La indiferencia sexual del cliente despierta un deseo que desconocía y otra identidad que es volverse la promesa de lo único que va ocupando al cliente: escribirla: “Él me lee lo que va escribiendo. Cómo llegué a ser lo que soy es la promesa de su relato. Que la novela la escriba otro, la verdadera razón por la cual mi deseo se pone en movimiento”. 
Se trata de una guerra entre el cuerpo y el lenguaje, entre historia y narración, llevada al extremo donde siempre vence el primero hasta la llegada del cliente, que abre un arco de suspenso y conmueve su frigidez. No se escribe “sobre” el deseo femenino sino “desde” él: la aventura del personaje es la búsqueda de otro cuerpo que el propio. El cliente es el lugar de un corte–vínculo que separa a la mujer concreta de La Mujer: no soy los otros –corte– y podés no ser siempre la misma: vínculo. A eso los humanos lo llaman amor.

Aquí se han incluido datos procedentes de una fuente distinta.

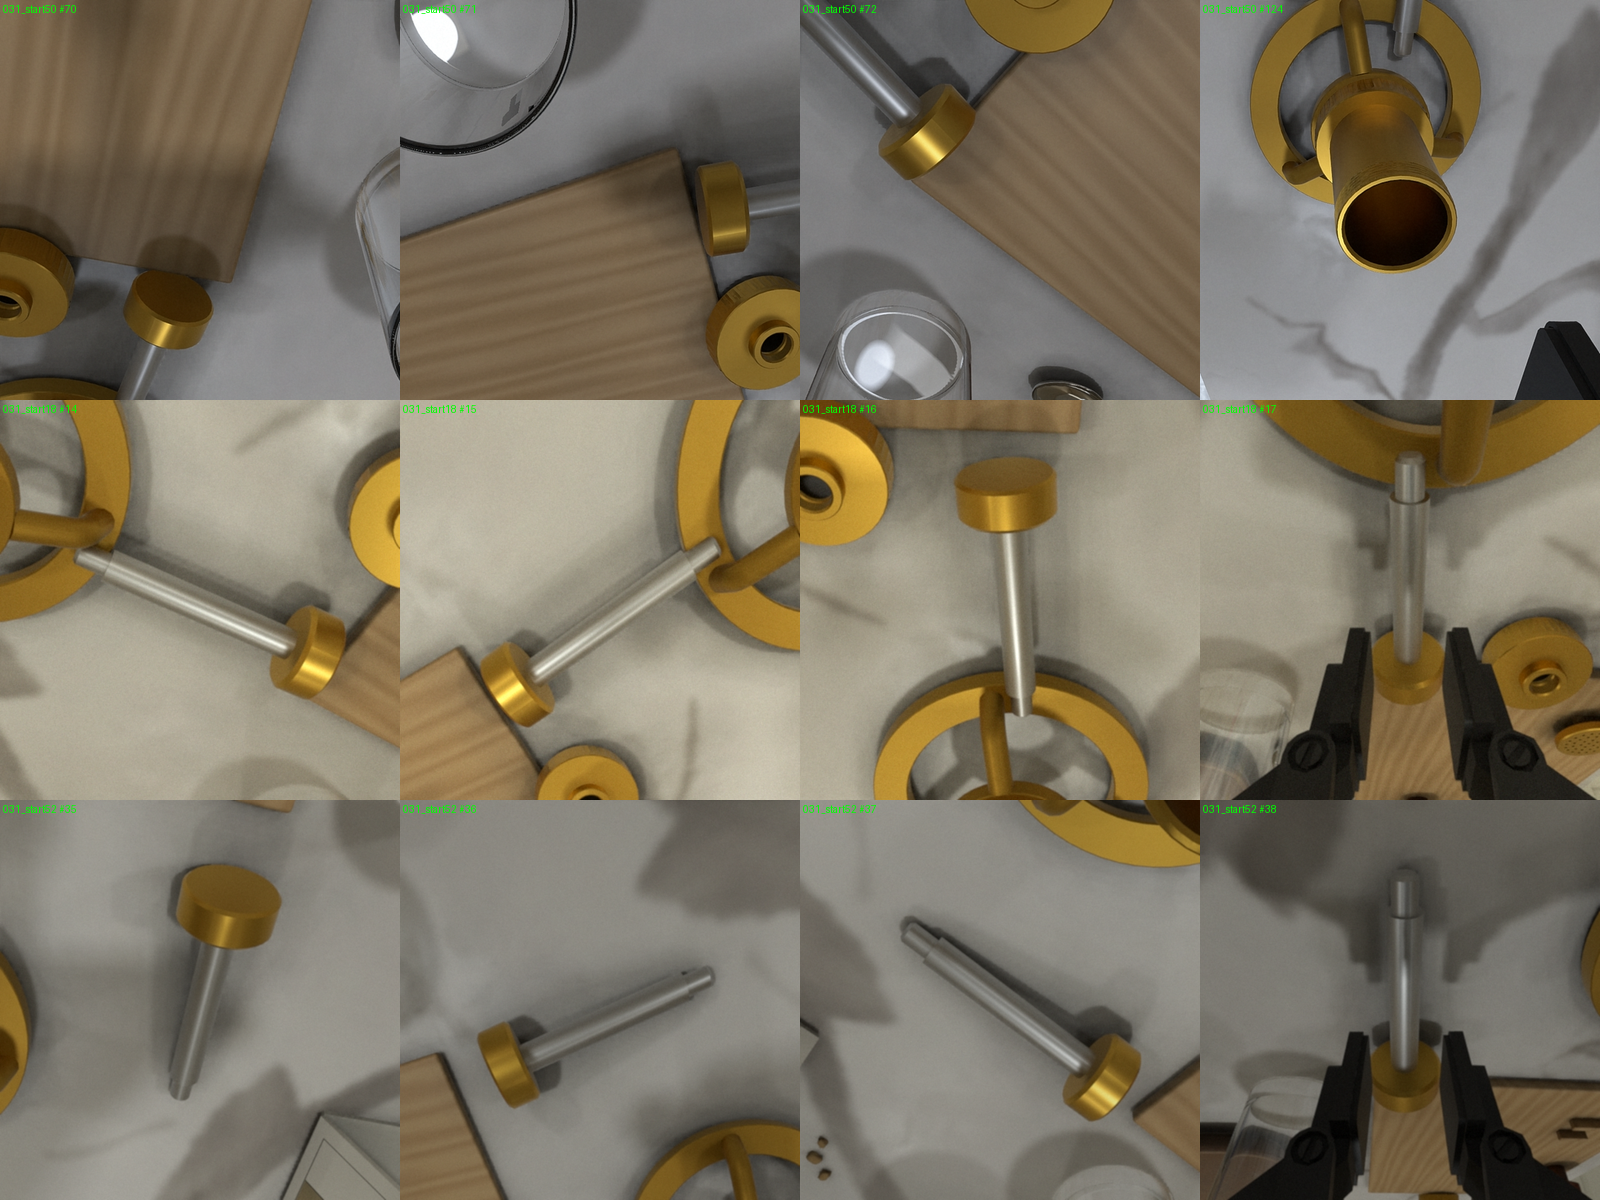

La novela tiene como protagonistas al cuerpo y al lenguaje más allá de los personajes: ella no tiene nombre y el del cliente es un nombre genérico. Ella ejerce la prostitución como el último madero que encontró para aferrarse. Su belleza siempre estuvo en la cumbre del esplendor: no sólo es requerida por hombres sino también por mujeres. Un vacío “lleno” la invade y la hace vomitar con frecuencia: “El cuerpo, de pronto, ya no soportó más ese lugar protagónico que mi belleza y la ocasión le deparaban”. Es la fantasía de expulsar el cuerpo y borrar las huellas de una memoria insoportable: “No podía parar de vomitar. Una rara felicidad me embriagó. ¿Sería posible expulsar el cuerpo entero? ¿Sería posible que la dureza y rigidez del cuerpo cedieran al fin, perdiendo su consistencia, disgregándose en una masa biliosa?”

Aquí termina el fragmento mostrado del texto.